Exactly. In principle, at least, the only way to overfit to Arc-AGI is to actually be that smart.
Edit: if you disagree, try actually TAKING the Arc-AGI 2 test, then post.
With this kind of thing, the tails ALWAYS come apart, in the end. They come apart later for more robust tests, but "later" isn't "never", far from it.
Having a high IQ helps a lot in chess. But there's a considerable "non-IQ" component in chess too.
Let's assume "all metrics are perfect" for now. Then, when you score people by "chess performance"? You wouldn't see the people with the highest intelligence ever at the top. You'd get people with pretty high intelligence, but extremely, hilariously strong chess-specific skills. The tails came apart.

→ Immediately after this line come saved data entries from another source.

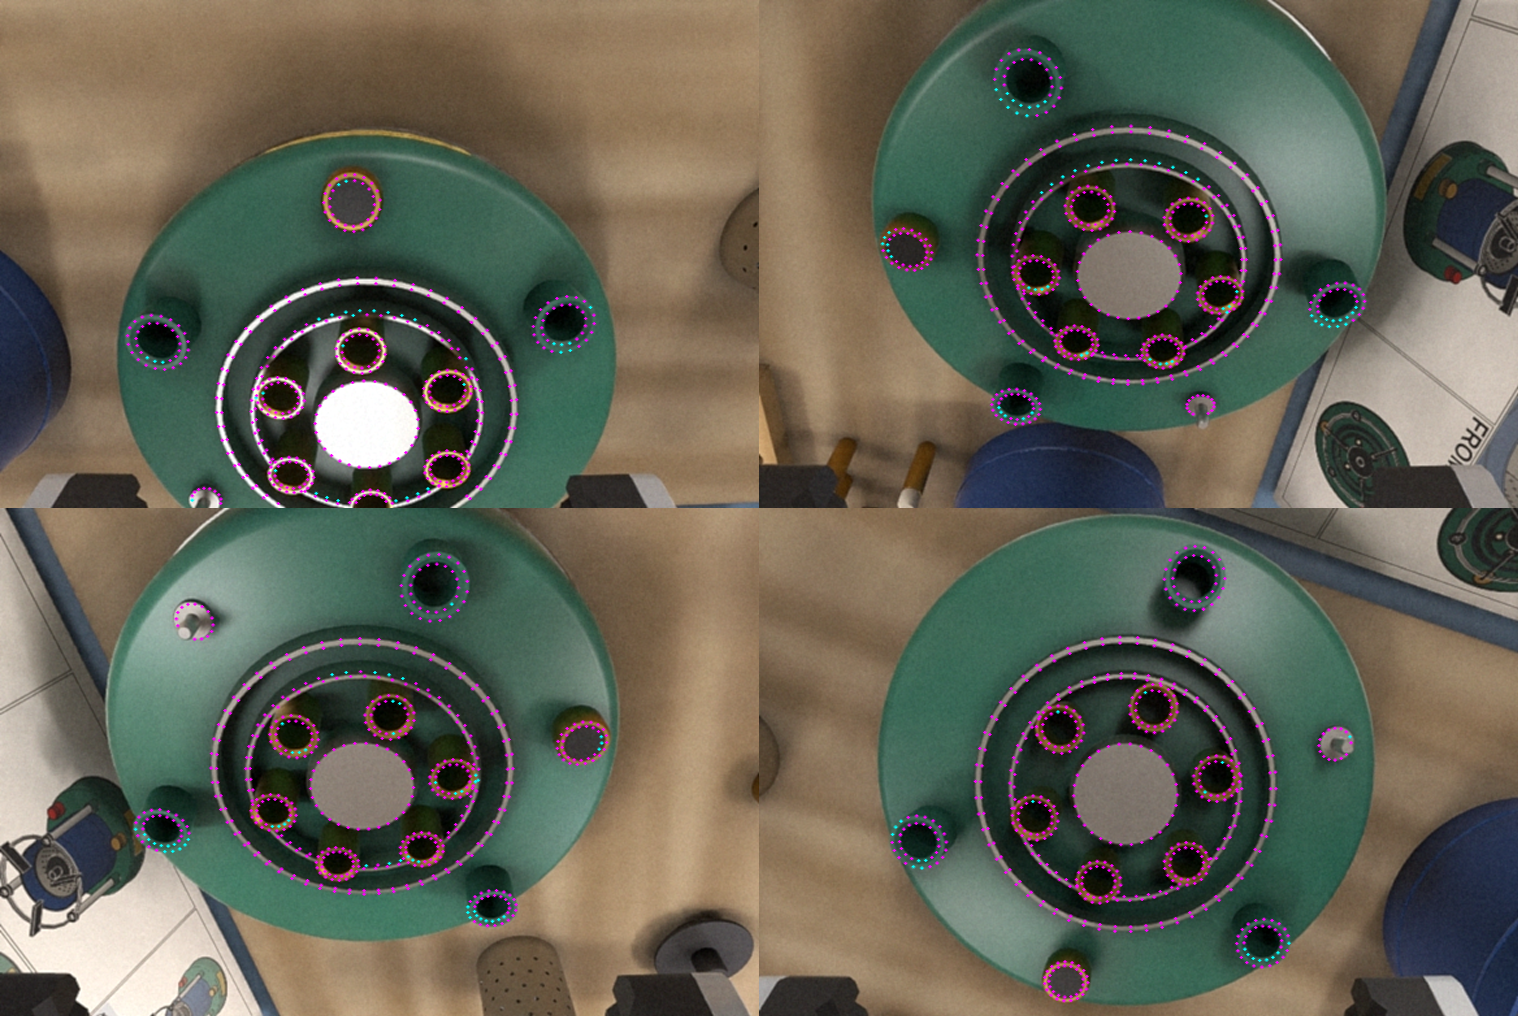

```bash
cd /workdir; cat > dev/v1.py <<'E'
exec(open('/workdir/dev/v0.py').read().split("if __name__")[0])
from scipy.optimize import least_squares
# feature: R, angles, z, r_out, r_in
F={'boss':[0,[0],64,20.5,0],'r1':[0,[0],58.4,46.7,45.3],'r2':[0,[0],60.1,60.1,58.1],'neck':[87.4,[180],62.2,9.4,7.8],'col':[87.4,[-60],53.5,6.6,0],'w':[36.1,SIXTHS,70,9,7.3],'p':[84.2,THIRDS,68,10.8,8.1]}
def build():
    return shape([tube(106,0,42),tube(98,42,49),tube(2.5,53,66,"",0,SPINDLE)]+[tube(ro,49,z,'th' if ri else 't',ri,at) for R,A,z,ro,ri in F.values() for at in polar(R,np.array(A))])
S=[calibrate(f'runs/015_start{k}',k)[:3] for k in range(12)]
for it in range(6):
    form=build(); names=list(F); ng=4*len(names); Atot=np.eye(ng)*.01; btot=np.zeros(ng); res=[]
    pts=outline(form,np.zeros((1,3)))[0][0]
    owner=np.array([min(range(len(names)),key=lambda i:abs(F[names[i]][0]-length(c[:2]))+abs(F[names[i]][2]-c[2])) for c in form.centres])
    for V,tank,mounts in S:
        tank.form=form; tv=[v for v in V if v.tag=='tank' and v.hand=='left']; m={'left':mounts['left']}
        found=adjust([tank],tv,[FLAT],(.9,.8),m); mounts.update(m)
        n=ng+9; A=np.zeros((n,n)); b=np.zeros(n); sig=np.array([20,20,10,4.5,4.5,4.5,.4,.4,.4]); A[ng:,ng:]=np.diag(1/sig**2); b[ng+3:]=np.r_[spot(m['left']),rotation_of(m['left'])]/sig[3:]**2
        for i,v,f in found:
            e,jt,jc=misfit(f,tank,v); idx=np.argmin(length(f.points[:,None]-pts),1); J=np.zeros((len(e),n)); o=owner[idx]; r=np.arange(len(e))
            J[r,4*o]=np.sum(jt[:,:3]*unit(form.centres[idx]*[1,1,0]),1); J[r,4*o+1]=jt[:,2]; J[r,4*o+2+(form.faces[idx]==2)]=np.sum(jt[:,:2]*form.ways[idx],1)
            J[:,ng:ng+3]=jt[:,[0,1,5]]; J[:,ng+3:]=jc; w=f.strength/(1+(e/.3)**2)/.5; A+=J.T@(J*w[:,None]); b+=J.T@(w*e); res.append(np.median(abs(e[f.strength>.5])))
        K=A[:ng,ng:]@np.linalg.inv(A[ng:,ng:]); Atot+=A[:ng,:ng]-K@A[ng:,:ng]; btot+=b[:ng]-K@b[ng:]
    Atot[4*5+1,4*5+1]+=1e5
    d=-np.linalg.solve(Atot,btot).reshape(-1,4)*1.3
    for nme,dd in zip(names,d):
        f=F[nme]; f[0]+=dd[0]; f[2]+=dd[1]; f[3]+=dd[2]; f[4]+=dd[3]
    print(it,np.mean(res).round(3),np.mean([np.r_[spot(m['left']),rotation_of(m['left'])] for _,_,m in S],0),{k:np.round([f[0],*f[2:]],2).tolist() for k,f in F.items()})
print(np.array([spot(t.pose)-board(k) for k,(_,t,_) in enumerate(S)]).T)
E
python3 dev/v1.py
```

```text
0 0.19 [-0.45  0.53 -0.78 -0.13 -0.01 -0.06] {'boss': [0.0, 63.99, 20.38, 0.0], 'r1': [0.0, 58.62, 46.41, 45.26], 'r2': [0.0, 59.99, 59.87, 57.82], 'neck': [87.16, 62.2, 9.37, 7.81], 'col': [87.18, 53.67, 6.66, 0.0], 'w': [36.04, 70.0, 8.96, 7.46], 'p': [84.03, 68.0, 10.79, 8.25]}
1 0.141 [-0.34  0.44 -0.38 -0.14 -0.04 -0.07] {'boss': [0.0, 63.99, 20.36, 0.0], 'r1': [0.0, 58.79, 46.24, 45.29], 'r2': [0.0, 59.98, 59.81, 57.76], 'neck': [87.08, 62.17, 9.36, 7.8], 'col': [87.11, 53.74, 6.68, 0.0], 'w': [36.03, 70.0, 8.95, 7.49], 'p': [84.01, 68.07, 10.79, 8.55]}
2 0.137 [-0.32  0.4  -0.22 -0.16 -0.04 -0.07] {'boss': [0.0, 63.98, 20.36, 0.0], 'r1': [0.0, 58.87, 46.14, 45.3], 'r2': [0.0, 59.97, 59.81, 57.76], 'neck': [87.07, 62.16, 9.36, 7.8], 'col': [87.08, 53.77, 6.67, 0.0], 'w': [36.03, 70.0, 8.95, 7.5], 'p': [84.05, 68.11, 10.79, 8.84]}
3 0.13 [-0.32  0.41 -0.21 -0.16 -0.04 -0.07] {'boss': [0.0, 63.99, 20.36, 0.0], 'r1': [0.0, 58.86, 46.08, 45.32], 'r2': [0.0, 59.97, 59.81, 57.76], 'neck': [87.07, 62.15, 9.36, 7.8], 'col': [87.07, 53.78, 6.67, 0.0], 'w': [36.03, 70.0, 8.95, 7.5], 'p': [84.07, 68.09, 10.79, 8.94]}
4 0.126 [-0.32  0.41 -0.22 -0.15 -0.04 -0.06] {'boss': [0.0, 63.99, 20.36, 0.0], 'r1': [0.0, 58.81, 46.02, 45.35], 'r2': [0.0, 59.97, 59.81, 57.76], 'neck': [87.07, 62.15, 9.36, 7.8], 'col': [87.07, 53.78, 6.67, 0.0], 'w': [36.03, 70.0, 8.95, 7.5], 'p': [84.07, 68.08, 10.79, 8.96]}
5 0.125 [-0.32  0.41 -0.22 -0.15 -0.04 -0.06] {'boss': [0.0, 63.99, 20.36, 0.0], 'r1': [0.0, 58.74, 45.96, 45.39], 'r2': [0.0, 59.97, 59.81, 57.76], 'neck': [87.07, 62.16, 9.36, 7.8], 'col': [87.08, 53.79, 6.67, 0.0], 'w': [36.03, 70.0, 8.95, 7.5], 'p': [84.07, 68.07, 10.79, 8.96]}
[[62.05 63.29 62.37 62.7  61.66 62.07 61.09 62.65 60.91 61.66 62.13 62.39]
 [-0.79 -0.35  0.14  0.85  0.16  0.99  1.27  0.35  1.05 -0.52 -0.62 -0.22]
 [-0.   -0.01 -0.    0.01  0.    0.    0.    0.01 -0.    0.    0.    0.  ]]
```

Same goes for things like ARC-AGI and ARC-AGI-2. It's an interesting metric (isomorphic to the progressive matrix test? usable for measuring human IQ perhaps?), but no metric is perfect - and ARC-AGI is biased heavily towards spatial reasoning specifically.
Is it different every time? Otherwise the training could just memorize the answers.
It's very much a vision test. The reason all the models don't pass it easily is only because of the vision component. It doesn't have much to do with reasoning at all
Completely false. This is like saying being good at chess is equivalent to being smart.
Look no farther than the hodgepodge of independent teams running cheaper models (and no doubt thousands of their own puzzles, many of which surely overlap with the private set) that somehow keep up with SotA, to see how impactful proper practice can be.
The benchmark isn’t particularly strong against gaming, especially with private data.